The results showed in Table 5 show clearly that as long as a parameter is removed from the model, the condition number of the Jacobian reduces as well. The model with 18 parameters presented a condition number below 100 in the sequence. That coincides with the smallest average position error.
However, the precision of the calibrated model has to be checked moving the robot to other points than the ones at which the measured points were collected. Therefore, the accuracy evaluation step is to correct the nominal model using the parameter errors obtained from the calibration routine and to proceed the measurement process at other locations, but calibrating only the first six parameters of the model, i.e., only the robot base parameters.
The robot was evaluated at another quadrant of the workspace, far from the region at which it had been previously calibrated. The results shown in Table 6 demonstrate that the highest accuracy had been obtained using the model with 18 parameters. One can realize that the robot's position accuracy had improved each time that a parameter had been removed, and started decreasing when the number of parameters was below 18. This behaviour clearly agrees with the mathematical concepts of completeness and minimality, which means that too many parameters produce redundancies in the kinematic model and using fewer parameters than is necessary cannot model the robot's geometry completely.
Statistics of the calibration evaluation procedure, with robot joint positions other than the ones used to calibrate the model, within another quadrant of the workspace.
The parameter optimization scheme had been proved to be successful, pinpointing the optimal error parameter vector to be identified in order to improve the robot's accuracy.
8. Conclusions
This article presented a robot constructed to repair hydraulic turbine defects by welding in layers automatically by using a 3D surface map acquired from a specialized vision sensor. The discussion focused on the kinematic model, the algorithm to perform the iterative inverse kinematics and the mathematical procedure for parameter-identification optimization of the robot's calibration system.

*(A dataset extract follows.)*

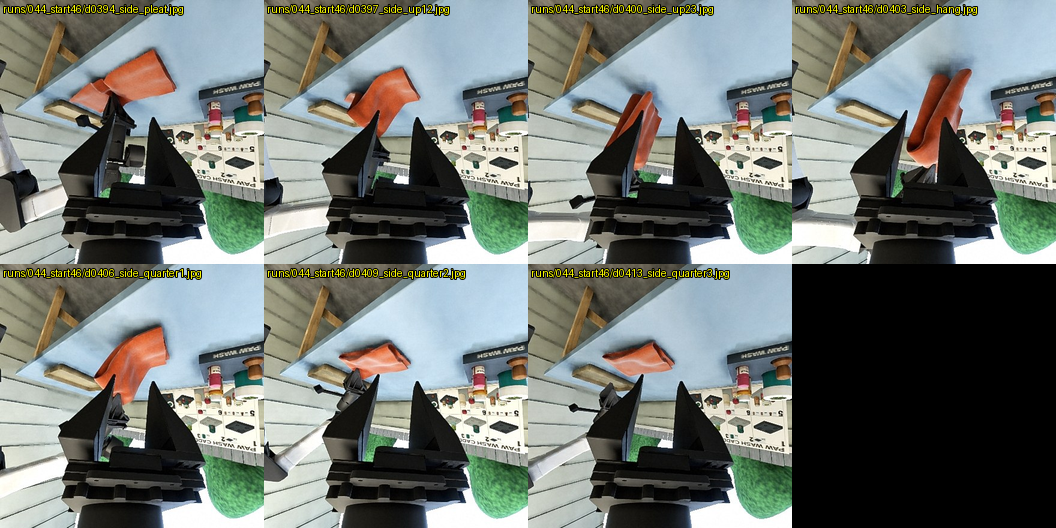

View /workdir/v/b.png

Experimental results showed that the iterative algorithm for inverse kinematics is very efficient, converging to the solution in three to four iterations and showing very good tracking. Experimental work with welding in straight lines also proved the reliability of the solution. The mathematical scheme to find the optimal set of geometric parameters for robot calibration proved to be efficient and simple, able to find the best set of geometrical parameters to be identified by the robot's calibration procedures, leading to the best accuracy for the robot model among all possible parameter sets.
Footnotes
9. Acknowledgements
This work had been supported by ELETRONORTE (Electrical Power Plants of the North of Brazil) and FINATEC (Foundation for Scientific and Technological Enterprises).